How do you attract quality professors?
Asking scholars to teach on a campus that doesn’t yet have buildings or alumni doesn’t give potential faculty members a very clear picture of what they’re getting themselves into. When you throw out tenure, too, that leaves your college with even fewer tools to attract professors, said Mr. Miller.
ADVERTISEMENT
However, both he and Mr. Berman said that starting a new institution in Massachusetts, as opposed to, say, Kansas, makes it easier to attract highly-sought-after faculty members. Mr. Miller went as far as to say it was a “nonissue” because “Boston is like the Silicon Valley of higher education.”
Hampshire doesn’t offer tenure, but faculty members can eventually get 10-year renewable contracts, Mr. Berman said. The college has been able to hire good faculty members because of the freedom of interdisciplinary programs, which lets professors “teach whatever they want.”

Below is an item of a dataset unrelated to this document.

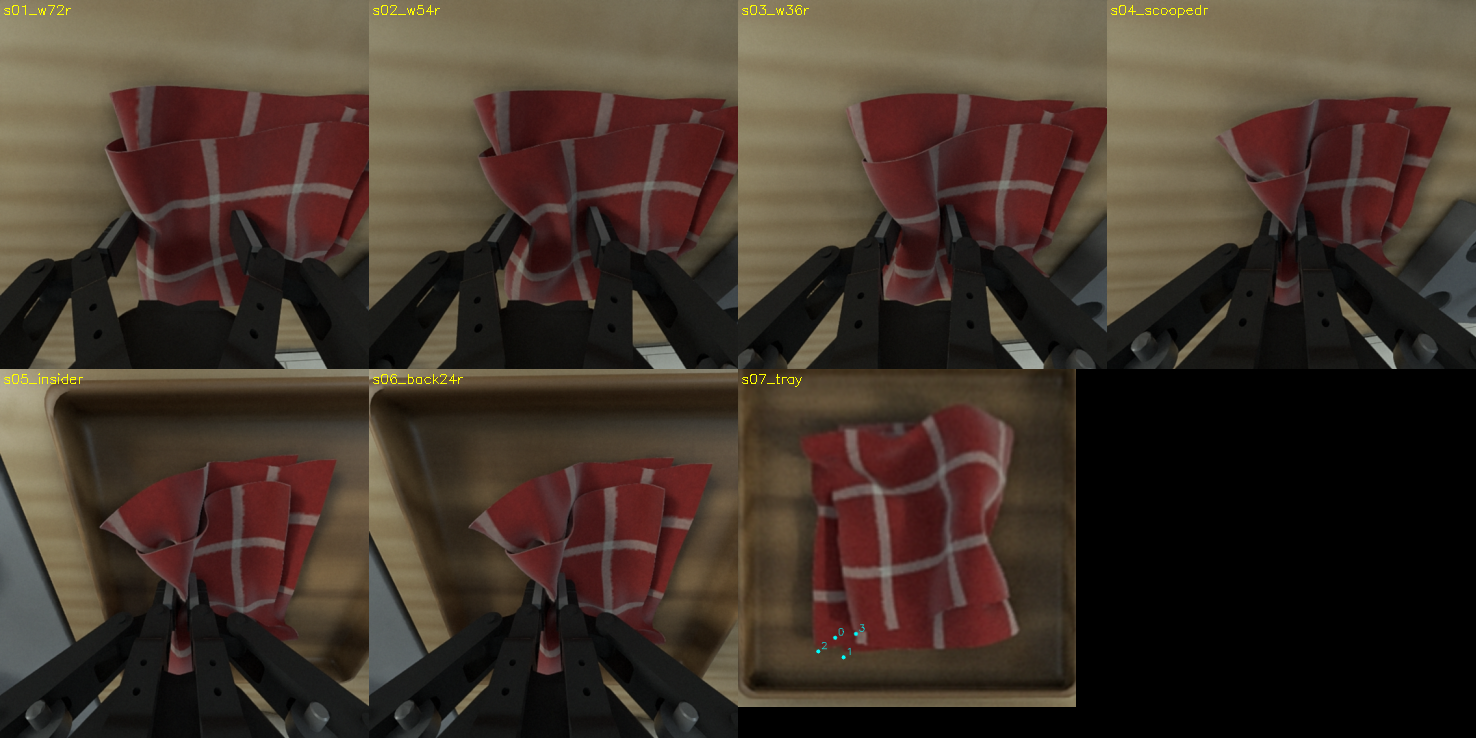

What are the challenges of having no departments or traditional majors?
Mr. Berman said that, as a student, he was attracted to the interdisciplinary model because it allowed him to work with professors to choose his concentration. At first officials thought students, in theory, could complete their entire degree as independent study, without taking courses. But, he said, faculty members learned over the years that they needed to balance projects with teaching. “When I’m teaching history, I’m more concerned my students learn how to do history rather than know history,” he said. “But you can’t do history if you don’t know history.”
Now, he said, professors see courses as places for projects to start and ultimately lead to independent study. The fact that there aren’t specific departments means students need to build close relationships with professors to talk about how they will focus their studies in a concentration.
ADVERTISEMENT
‘The governance board you need in the first five years is very different from the governance board 50 or 100 years later.’
For Olin, not having departments changed everything, but in a good way, said Mr. Miller, because clusters of people didn’t fight for resources. The bigger challenge, he said, was building trust between the college’s faculty and its governing board. “The governance board you need in the first five years is very different from the governance board 50 or 100 years later,” he said, adding that in the first 10 months of working at Olin, he spent at least two hours a day, five days a week, on the phone. “It’s a full-time job,” he said.
What are the financial challenges of starting a college like this from scratch?
Unlike most start-up universities, Olin set out with a healthy endowment, thanks to the F.W. Olin Foundation. However, Olin suffered a heavy setback during the 2008 recession, which led to the decision to cut back on scholarships.
Hampshire, on the other hand, funded its initial construction and development with federal grant money and private donations it spent four years raising before the college opened. Kenneth Rosenthal, a vice chair of the Board of Trustees at Hampshire, said each academic building had at least $250,000 in federal grants, and residential buildings were constructed with government loans, the last of which are still being paid off today. The federal money came at a time when the government had a particular interest in expanding higher education.
“In any start-up, things don’t work out as you expect, and you still need a good plan, and you need credible people to work with you on that,” Mr. Rosenthal added.
ADVERTISEMENT
His advice to Ms. Ortiz as she starts her new university: Raise enough money for such unexpected events, and hire the right professors to heighten visibility and stick with the institution in the early years.
Correction (2/8/2016, 12:00 p.m.): This article originally included a reference to a reported $120-million drop in Olin’s endowment after the recession. That number is incorrect, and the reference has been removed.